Los sindicatos han explicado en rueda de prensa que la auxiliar de enfermería confirmada como contagiada por ébola comunicó en el Hospital La Paz que tenía síntomas del virus en "al menos tres ocasiones" pero que no se activó el protocolo debido a que su temperatura corporal no superaba los 38,6 grados.
"A lo mejor hay que cuestionarse el protocolo de esta enfermedad poco conocida y luego veremos por qué fue derivada a la atención primaria y a su hospital de referencia", ha argumentado el secretario general de AMYTS, Julián Ezquerra, en la rueda de prensa que ha compartido con los demás representantes sindicales.
Por eso han añadido que "evidentemente" se produjeron fallos en el protocolo y han afeado, a renglón seguido, que se haya "aventurado" por parte de las Administración que pudo tratarse de un error humano.

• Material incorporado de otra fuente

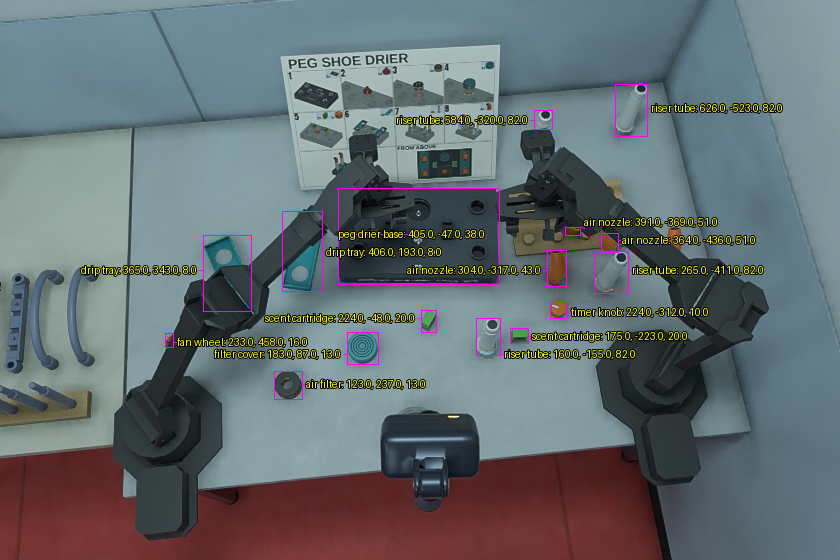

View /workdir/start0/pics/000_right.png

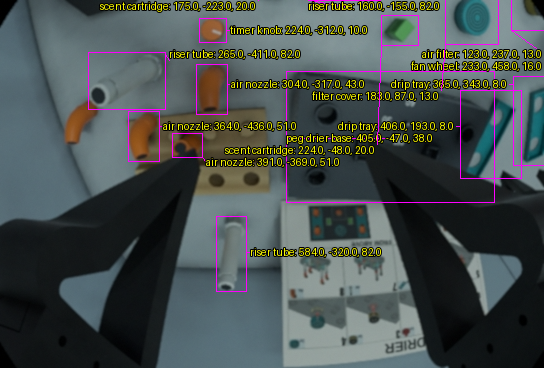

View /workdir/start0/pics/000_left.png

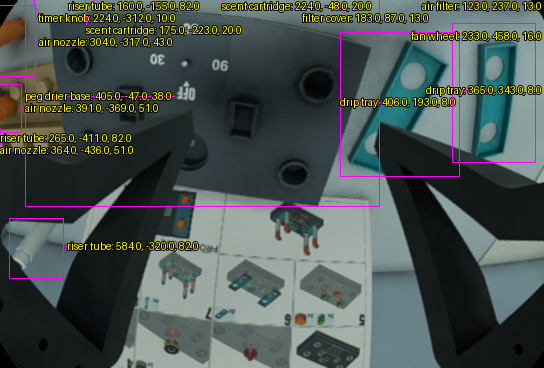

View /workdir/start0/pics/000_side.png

Las organizaciones sindicales han hecho una defensa cerrada de la auxiliar de enfermería de 44 años infectada con el virus del ébola explicando que cuenta con catorce años de experiencia a sus espaldas y que había trabajado en el Hospital Carlos III antes de su desmantelamiento, es decir, que tenía preparación patra trabajar con enfermedades infecciosas. La enfermera acudió voluntaria a tratar a los misioneros contagiados.

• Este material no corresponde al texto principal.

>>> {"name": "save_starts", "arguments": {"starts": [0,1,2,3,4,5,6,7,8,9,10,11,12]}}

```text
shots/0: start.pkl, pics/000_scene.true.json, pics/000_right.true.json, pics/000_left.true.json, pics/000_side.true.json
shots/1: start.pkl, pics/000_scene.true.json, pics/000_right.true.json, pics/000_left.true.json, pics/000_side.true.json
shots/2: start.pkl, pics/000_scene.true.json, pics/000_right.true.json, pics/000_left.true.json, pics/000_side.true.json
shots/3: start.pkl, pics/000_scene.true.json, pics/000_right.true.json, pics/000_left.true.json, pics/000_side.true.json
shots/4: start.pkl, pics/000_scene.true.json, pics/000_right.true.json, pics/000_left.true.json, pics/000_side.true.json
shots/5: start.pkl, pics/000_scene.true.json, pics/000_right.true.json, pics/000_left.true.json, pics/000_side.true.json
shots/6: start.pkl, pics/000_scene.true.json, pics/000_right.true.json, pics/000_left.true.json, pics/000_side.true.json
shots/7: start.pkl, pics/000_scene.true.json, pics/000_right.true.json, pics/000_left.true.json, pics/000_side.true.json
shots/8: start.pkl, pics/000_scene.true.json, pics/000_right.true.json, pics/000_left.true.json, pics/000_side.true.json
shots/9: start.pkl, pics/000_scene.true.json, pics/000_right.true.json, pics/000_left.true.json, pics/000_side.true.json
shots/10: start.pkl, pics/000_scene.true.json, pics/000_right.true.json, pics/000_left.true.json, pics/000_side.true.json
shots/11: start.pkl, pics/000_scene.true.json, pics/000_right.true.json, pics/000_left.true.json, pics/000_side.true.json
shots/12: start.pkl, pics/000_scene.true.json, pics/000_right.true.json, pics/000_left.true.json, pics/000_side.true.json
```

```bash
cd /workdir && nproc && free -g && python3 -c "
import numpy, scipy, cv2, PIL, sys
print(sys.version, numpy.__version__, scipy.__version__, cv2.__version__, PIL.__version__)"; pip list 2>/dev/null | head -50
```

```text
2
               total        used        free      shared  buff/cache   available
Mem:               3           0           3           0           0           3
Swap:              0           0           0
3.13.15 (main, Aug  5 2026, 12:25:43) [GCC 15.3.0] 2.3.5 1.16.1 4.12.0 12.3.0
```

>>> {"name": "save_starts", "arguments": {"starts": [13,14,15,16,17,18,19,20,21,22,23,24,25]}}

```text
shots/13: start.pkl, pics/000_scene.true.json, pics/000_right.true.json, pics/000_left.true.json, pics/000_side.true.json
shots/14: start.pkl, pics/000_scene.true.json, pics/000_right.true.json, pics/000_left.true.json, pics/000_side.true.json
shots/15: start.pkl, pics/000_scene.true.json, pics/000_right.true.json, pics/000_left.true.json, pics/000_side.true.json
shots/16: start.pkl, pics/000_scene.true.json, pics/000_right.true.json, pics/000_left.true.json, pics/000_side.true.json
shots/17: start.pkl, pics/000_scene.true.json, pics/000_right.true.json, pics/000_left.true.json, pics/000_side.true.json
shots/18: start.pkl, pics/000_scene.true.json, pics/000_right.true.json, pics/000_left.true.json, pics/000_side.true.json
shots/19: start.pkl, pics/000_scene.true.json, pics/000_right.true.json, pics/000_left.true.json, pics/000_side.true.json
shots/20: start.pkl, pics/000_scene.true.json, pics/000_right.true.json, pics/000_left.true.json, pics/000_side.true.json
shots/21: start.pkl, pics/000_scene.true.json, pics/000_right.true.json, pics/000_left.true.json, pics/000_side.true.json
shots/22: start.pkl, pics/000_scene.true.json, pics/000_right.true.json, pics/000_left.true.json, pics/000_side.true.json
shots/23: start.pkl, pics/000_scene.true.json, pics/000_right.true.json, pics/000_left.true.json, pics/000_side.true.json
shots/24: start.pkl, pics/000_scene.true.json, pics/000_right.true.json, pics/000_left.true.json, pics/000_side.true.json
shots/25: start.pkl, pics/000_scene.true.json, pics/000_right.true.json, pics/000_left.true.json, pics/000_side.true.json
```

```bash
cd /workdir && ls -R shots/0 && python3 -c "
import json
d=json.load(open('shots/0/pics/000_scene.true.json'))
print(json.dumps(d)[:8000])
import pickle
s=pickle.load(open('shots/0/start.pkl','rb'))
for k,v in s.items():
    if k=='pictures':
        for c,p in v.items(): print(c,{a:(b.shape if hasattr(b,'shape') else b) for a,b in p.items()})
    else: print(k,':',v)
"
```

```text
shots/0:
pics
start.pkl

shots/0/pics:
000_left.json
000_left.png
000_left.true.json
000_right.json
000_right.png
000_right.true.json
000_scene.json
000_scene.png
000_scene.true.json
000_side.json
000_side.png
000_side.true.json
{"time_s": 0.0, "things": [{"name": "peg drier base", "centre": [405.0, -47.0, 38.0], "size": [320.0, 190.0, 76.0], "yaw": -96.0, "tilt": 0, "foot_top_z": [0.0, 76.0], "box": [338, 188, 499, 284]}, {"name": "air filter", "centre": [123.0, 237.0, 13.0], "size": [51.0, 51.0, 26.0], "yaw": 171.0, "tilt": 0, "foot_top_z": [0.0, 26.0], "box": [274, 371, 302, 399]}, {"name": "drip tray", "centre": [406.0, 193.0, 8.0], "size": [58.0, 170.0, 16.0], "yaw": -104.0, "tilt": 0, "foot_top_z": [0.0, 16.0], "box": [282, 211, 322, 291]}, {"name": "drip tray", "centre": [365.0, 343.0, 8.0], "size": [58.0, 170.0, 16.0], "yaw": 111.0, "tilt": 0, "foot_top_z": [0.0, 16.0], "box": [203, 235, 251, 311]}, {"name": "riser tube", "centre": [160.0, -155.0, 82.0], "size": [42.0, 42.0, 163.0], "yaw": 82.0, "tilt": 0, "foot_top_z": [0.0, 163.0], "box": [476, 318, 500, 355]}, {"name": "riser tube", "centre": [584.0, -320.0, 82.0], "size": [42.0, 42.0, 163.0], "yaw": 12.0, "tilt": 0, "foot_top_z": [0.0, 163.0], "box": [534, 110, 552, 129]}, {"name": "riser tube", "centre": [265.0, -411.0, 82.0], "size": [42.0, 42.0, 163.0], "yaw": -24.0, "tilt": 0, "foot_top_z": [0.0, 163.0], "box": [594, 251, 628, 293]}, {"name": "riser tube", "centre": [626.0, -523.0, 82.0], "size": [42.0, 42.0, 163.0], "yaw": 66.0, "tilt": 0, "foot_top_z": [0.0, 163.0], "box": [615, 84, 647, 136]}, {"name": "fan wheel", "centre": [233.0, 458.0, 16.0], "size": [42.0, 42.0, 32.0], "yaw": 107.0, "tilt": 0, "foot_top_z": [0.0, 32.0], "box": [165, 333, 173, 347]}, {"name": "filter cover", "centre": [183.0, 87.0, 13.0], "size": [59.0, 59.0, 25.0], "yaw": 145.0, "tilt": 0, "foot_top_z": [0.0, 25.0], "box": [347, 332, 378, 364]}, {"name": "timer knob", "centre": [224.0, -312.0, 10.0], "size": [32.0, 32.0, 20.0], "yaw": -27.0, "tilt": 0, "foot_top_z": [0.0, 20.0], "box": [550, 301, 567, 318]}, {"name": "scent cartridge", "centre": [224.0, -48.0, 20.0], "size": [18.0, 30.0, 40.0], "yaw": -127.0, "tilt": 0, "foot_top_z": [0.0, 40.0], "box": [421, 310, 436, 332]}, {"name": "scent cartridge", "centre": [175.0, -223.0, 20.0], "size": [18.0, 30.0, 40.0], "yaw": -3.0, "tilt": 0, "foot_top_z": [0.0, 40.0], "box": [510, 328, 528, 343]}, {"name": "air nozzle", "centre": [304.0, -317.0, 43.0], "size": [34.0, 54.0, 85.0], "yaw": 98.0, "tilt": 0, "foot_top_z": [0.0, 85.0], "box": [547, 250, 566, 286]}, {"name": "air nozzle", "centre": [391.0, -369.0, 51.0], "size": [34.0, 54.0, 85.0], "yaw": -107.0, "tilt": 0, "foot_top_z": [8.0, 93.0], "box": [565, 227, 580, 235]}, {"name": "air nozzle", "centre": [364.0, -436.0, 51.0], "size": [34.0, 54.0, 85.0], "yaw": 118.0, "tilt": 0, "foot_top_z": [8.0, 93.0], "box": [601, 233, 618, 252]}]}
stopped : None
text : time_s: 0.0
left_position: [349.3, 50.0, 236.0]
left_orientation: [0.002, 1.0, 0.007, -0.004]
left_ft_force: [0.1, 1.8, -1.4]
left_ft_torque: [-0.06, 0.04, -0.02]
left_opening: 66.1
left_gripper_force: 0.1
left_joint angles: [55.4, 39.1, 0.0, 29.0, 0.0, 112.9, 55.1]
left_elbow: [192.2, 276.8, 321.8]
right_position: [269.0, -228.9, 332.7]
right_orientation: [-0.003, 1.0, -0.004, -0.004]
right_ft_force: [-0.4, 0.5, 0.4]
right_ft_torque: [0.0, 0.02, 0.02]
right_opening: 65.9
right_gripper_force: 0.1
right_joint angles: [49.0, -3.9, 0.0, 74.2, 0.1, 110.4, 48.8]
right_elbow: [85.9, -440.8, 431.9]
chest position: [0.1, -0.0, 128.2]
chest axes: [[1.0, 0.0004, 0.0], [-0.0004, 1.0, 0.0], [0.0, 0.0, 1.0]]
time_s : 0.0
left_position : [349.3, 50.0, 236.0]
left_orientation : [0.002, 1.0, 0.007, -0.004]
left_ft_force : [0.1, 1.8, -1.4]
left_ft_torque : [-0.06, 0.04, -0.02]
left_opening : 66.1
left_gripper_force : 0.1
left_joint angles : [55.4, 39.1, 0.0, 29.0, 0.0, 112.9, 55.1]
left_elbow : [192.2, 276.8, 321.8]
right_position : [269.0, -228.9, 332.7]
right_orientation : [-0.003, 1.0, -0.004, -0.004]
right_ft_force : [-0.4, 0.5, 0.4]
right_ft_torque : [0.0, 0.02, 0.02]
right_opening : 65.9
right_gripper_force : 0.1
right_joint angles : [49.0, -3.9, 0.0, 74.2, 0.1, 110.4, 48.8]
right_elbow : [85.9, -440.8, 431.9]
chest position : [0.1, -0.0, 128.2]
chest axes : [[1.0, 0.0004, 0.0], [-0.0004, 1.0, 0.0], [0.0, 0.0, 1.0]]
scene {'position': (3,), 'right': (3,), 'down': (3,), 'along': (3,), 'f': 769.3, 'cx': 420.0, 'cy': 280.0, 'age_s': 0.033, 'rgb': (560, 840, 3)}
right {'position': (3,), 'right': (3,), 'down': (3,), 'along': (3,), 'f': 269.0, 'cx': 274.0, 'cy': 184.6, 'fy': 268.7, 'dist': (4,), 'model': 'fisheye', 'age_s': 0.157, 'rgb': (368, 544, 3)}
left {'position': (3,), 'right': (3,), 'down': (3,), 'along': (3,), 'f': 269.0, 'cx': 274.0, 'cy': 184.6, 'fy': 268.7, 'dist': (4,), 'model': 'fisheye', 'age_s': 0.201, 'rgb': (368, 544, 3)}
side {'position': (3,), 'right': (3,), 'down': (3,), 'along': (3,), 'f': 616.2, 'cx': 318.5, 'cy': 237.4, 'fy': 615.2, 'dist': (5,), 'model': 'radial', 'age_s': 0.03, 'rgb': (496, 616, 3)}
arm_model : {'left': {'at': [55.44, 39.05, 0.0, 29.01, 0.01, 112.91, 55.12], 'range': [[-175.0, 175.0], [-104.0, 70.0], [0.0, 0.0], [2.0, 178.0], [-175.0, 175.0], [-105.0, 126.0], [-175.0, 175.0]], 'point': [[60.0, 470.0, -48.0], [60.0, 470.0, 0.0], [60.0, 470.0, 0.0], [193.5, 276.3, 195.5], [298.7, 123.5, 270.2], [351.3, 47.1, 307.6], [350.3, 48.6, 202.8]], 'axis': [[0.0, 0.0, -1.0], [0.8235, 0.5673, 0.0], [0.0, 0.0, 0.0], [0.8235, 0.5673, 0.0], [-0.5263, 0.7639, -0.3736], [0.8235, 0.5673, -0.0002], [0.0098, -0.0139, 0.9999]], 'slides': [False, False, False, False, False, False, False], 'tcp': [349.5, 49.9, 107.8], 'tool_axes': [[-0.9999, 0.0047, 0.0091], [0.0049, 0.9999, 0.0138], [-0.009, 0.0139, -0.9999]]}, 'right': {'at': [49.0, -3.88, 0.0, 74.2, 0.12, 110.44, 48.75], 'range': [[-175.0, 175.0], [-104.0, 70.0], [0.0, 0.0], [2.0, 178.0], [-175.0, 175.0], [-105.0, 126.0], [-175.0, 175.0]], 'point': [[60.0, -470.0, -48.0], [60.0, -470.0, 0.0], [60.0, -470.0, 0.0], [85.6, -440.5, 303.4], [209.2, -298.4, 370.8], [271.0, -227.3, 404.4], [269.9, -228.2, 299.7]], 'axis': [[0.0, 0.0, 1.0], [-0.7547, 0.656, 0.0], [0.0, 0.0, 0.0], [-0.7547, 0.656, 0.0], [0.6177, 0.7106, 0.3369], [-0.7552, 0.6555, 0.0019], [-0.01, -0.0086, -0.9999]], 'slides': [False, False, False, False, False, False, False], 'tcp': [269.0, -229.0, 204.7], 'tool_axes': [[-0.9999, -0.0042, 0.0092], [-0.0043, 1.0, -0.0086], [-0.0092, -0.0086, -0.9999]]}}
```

DOBLE LÍNEA DE INVESTIGACIÓN
El contagio pasará ahora por una doble línea de investigación. La primera determinará dónde se pudo romper el protocolo y la segunda analizará todo lo acontecido desde que a la paciente se le prescribe tratamiento químico y se le dice que puede hacer "su vida normal" hasta que termina en el Hospital Universitario de Alcorcón seis días después.
Por otro lado, los sindicatos han manifestado que exigirán "responsabilidades políticas y de gestión" pero que ahora no pedirán dimisiones porque "antes de irse tienen que solucionar este caos". "No se pueden ir de rositas", ha afirmado el secretario general de AMYTS, Julián Ezquerra.